Need to stop? No problem. The audit saves your progress. Come back tomorrow, next week, whenever. Pick up exactly where you left off.
And if you can't verify something right now—maybe it's in an off-site storage unit you're not visiting today—just skip it. Deal with it when you can.
Results That Actually Help
When you complete an audit, you get a summary that's useful rather than just informational:
For Status Audits:
- Total items reviewed
- Breakdown by status (how many present, missing, damaged, etc.)
- List of flagged items needing follow-up
- Quick filters to see only the problems
For Valuation Audits:
- Total portfolio value
- Number of items with proper documentation
- Items still needing receipts, photos, or appraisals
- History of value changes
You can filter the results to see all items, just the ones with issues, or specifically the items you flagged for follow-up.
Insurance-Ready, Finally
Let's talk about why this matters for your coverage.
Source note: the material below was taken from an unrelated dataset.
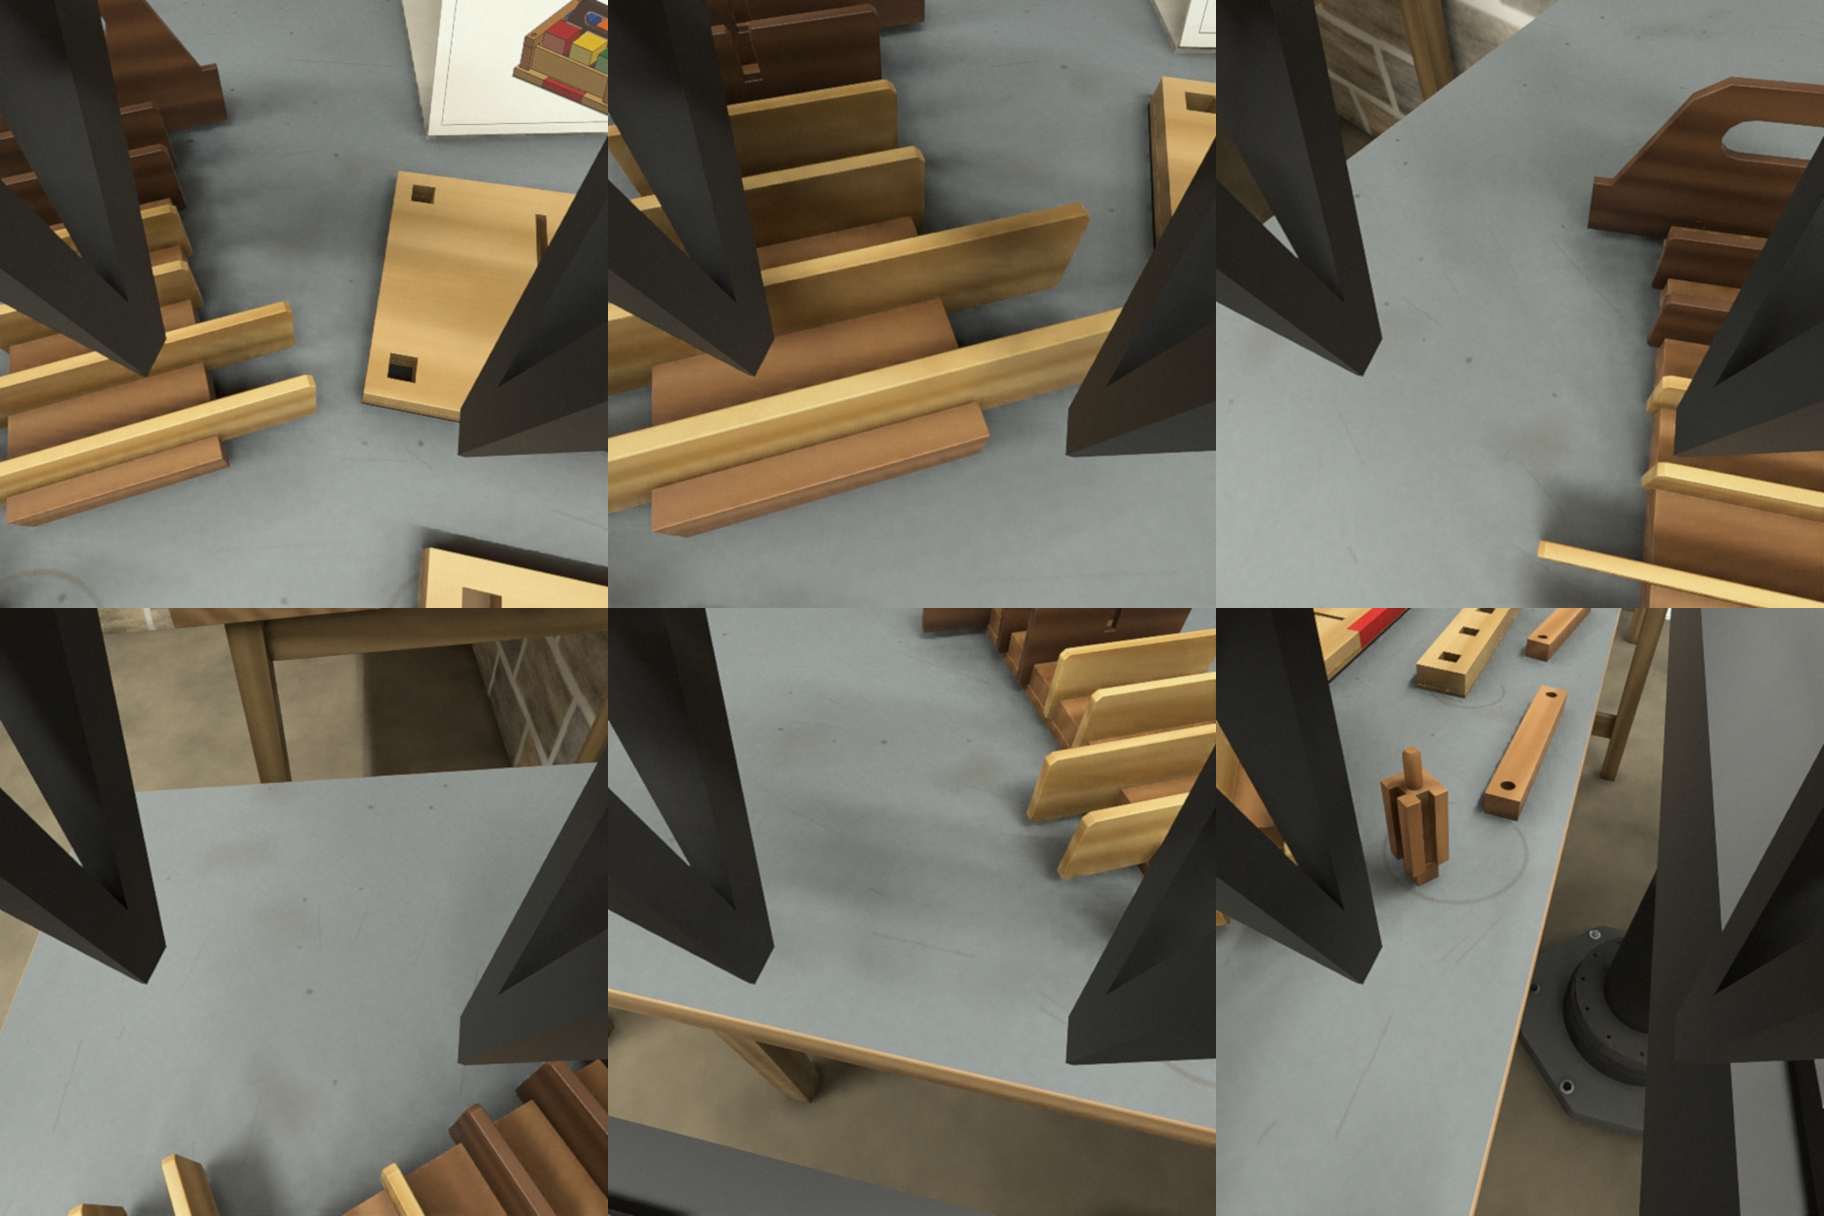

Most people are underinsured. Studies consistently show that about three-quarters of homeowners don't have adequate contents coverage—and they usually don't find out until they're filing a claim after a fire, flood, or burglary.
The reasons are predictable: People underestimate how much their stuff is worth. They forget about things in storage. They don't account for new purchases. They don't adjust for inflation or appreciation.
Valuation Audits solve this by giving you:
- An accurate total value — No more guessing whether $50,000 is enough
- Documentation tracking — Know exactly which items have receipts, photos, and appraisals
- A clear to-do list — See at a glance what still needs documentation
- A defensible record — When you need to file a claim, you have evidence
That vintage watch you inherited? You'll know its appraised value and that you photographed it from multiple angles. The power tools in the garage? You'll have the receipts. The art on your walls? Documented.
Building a Habit That Actually Sticks
The best system is one you'll actually use. Audits are designed to be:
Repeatable — Like an audit scope? Use it again next quarter or next year.
Incremental — Do a little at a time. Five minutes here, ten minutes there.
Focused — Don't audit everything when you only need to check high-value items.
Progress-aware — See your completion percentage and feel the momentum.
Set a reminder for your insurance renewal month. Run a valuation audit. Update your coverage if needed. Feel confident you're actually protected.
Getting Started
Audits are available now in the Tools section of Squared Away. Here's the simple path:
- Tap the menu and select Audits
- Create a new audit—give it a name and description
- Choose your type (Status or Valuation)
- Set your scope (all items, specific locations, value threshold, etc.)
- Start reviewing items one by one
- Complete the audit and review your results
For your first audit, we'd suggest a Valuation Audit focused on items above $100 or $250. It's a manageable scope that covers the things that matter most for insurance purposes, and you'll immediately see how much documentation you're missing.
The Peace of Mind Part
There's something genuinely reassuring about knowing—not guessing—what you own and what it's worth. About having a system that keeps your inventory accurate over time rather than letting it decay.
When the insurance renewal arrives, you won't feel that familiar dread. You'll know. And if something actually goes wrong—a break-in, a fire, a flood—you'll have documentation ready instead of scrambling to remember everything you lost.
That's what Inventory Audits delivers: the confidence that comes from actually being prepared.